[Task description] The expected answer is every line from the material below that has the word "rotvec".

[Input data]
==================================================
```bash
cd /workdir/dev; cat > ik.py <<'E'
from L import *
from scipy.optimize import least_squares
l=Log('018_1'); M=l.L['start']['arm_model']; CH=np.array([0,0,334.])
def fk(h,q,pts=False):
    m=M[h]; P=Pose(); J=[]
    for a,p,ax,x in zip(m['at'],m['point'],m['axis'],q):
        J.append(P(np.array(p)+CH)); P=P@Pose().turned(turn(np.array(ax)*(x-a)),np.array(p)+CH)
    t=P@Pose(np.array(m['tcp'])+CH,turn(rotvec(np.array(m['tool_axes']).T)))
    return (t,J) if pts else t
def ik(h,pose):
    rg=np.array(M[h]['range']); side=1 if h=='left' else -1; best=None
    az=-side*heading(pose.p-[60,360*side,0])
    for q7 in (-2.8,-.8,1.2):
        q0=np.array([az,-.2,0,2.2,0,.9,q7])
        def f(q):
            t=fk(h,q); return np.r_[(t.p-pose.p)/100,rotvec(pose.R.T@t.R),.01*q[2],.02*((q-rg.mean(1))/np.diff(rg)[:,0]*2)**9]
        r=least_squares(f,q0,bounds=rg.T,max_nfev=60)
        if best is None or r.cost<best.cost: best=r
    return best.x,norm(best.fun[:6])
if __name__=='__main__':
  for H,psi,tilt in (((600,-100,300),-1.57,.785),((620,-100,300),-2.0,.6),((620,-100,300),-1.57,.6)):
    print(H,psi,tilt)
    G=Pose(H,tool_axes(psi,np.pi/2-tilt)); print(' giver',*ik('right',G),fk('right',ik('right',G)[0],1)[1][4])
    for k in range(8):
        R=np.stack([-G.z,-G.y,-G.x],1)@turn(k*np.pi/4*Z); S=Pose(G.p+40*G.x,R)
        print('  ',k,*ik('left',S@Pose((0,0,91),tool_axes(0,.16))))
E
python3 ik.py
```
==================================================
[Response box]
    t=P@Pose(np.array(m['tcp'])+CH,turn(rotvec(np.array(m['tool_axes']).T)))
            t=fk(h,q); return np.r_[(t.p-pose.p)/100,rotvec(pose.R.T@t.R),.01*q[2],.02*((q-rg.mean(1))/np.diff(rg)[:,0]*2)**9]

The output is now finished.